Par Lea Sharkey
Passage au crible n° 162
Deux mois après la signature du presidential memoranda visant à relancer les oléoducs Keystone XL et Dakota Access, le président américain a délivré le 24 mars un permis de construire à TransCanada, maître d’œuvre du pipeline transfrontalier. Quelques mois après l’entrée en vigueur de l’Accord de Paris, Donald Trump affiche ainsi son soutien à l’exploitation des énergies fossiles. Il méconnaît par là même les préoccupations environnementales, tout en affirmant vouloir conforter la sécurité énergétique du pays.
> Rappel historique
> Cadrage théorique
> Analyse
> Références
Rappel historique
Proposé en 2008 par la société TransCanada, l’oléoduc Keystone XL devrait transporter le pétrole des sables bitumineux de l’Alberta jusqu’au complexe de raffineries du golfe du Mexique. L’oléoduc intra américain Dakota Access, réalisé par l’opérateur Energy Transfer Partner, relierait quant à lui le Dakota du Nord à l’Illinois. Divisant fortement l’opinion, ces infrastructures ont soulevé une opposition sur le plan national. Ces travaux nécessitant une validation présidentielle du fait de leur caractère transfrontalier, le Président Barack Obama avait rejeté définitivement Keystone XL le 6 novembre 2015, consolidant de cette façon un leadership climatique qu’il tentait d’établir en partenariat avec la Chine. Les entretiens bilatéraux menés en amont de la COP21 témoignèrent de cette ligne politique.

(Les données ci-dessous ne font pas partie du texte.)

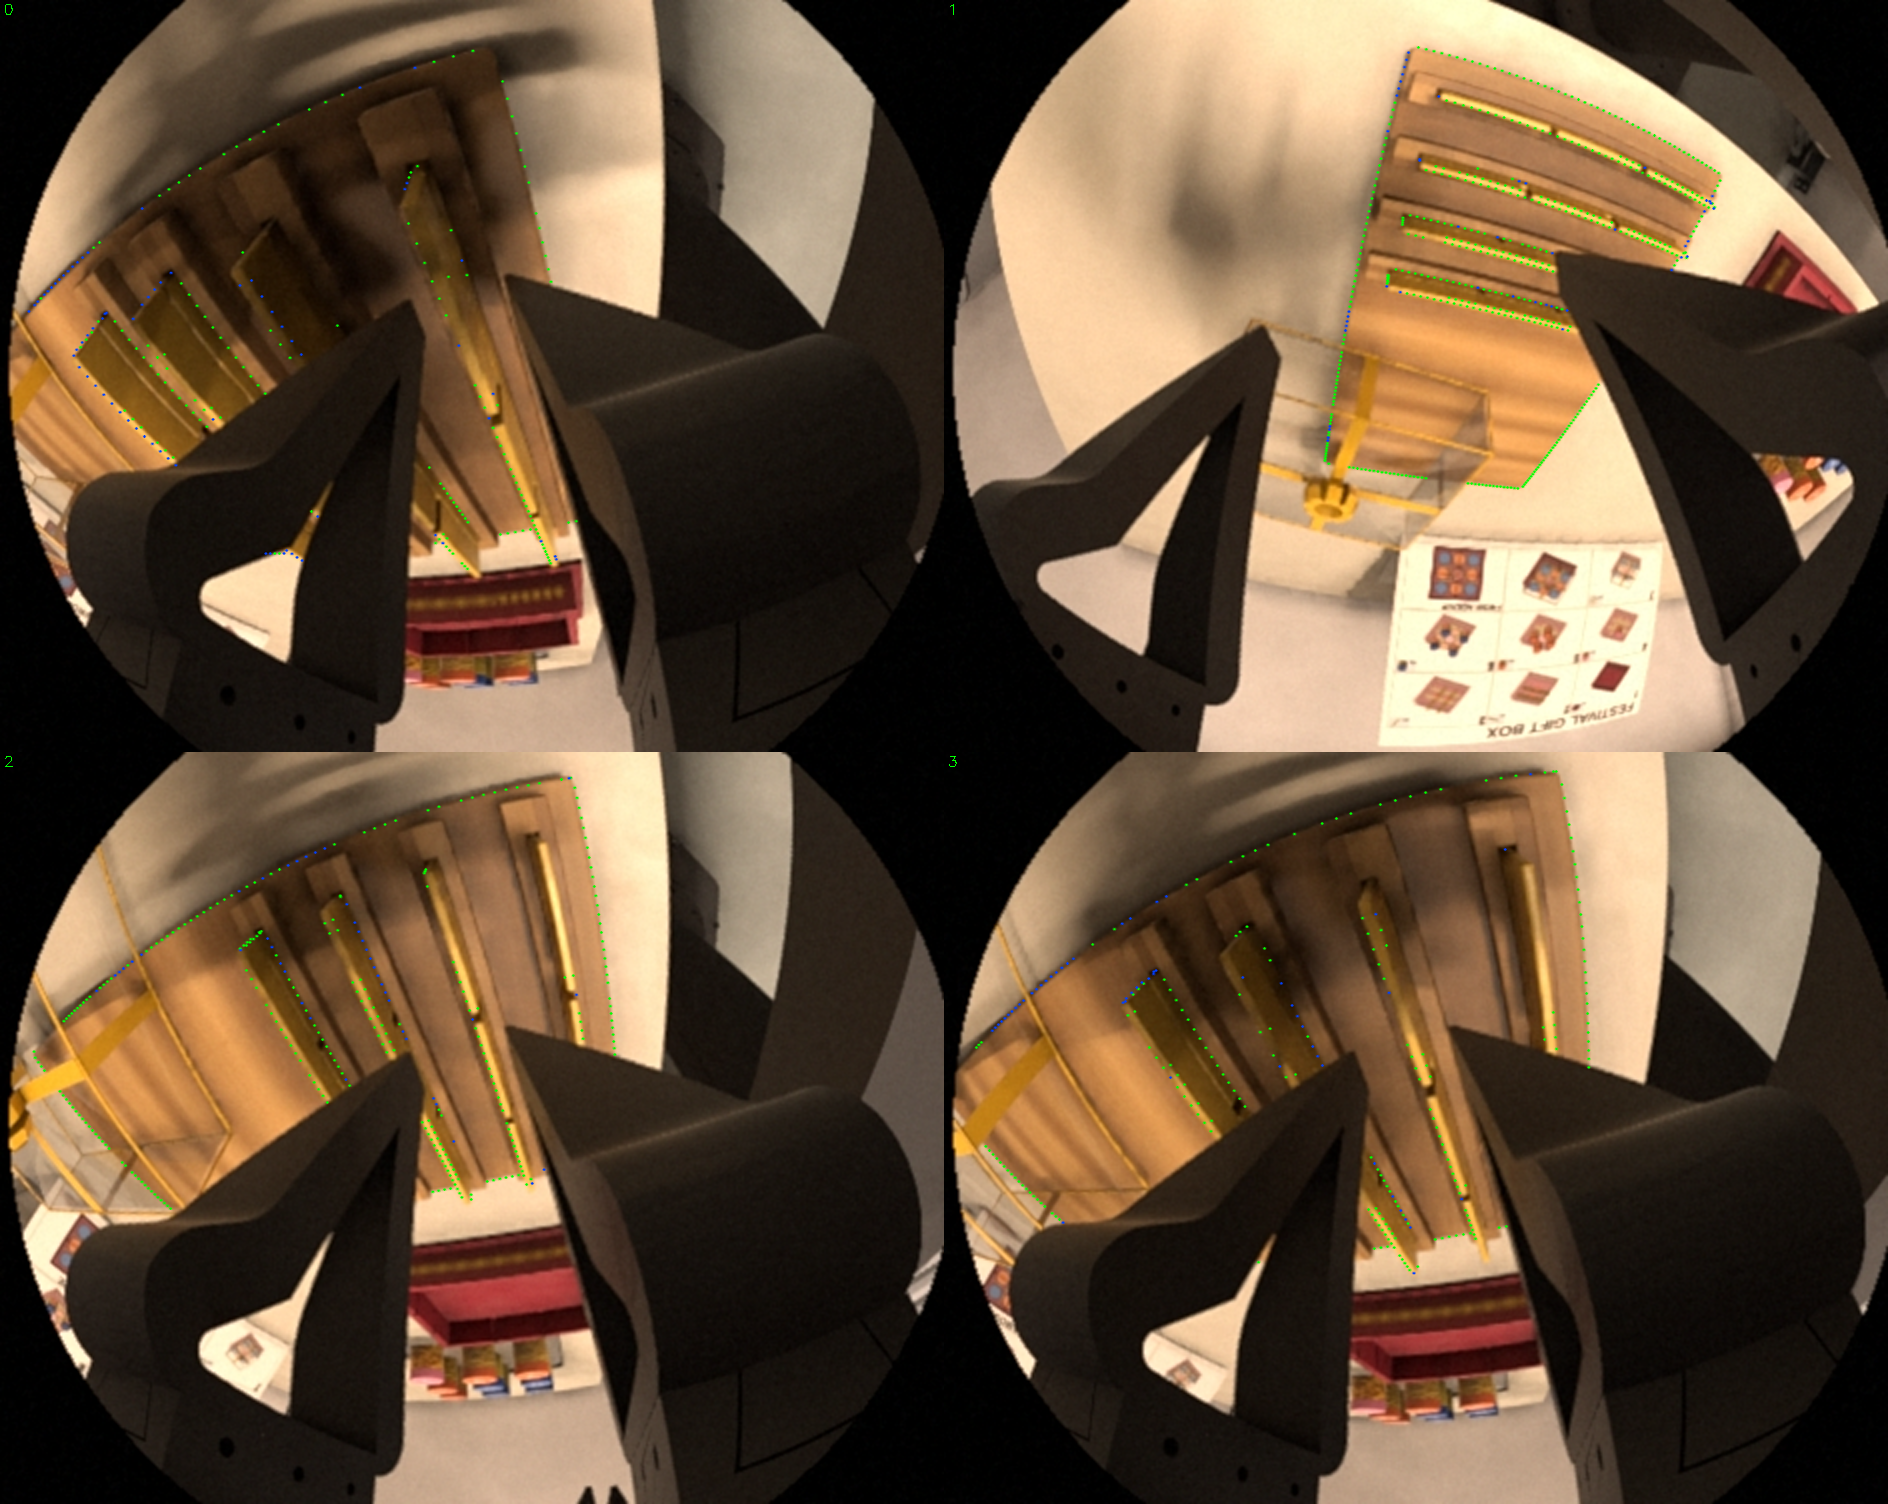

Les deux projets suscitent la mobilisation d’acteurs aux orientations et aux moyens divers. Ils signalent les risques environnementaux liés à la possibilité d’une fuite, menaçant les ressources en eau – les tracés se déployant sous plusieurs lacs et rivières – mais aussi la biodiversité locale et la santé publique. La critique porte également sur l’extraction de sables bitumineux, dont la transformation en pétrole implique d’importantes quantités d’énergie, estimées jusqu’à 37% par le think tank canadien Pembina Institute. Les organisations environnementales déplorent enfin un investissement à long terme dans les énergies fossiles au détriment d’autres sources propres, confortant la dépendance au pétrole des États-Unis, alors même que la Chine et l’Inde, grands émetteurs de CO2, sont les premiers Etats à investir dans les énergies renouvelables.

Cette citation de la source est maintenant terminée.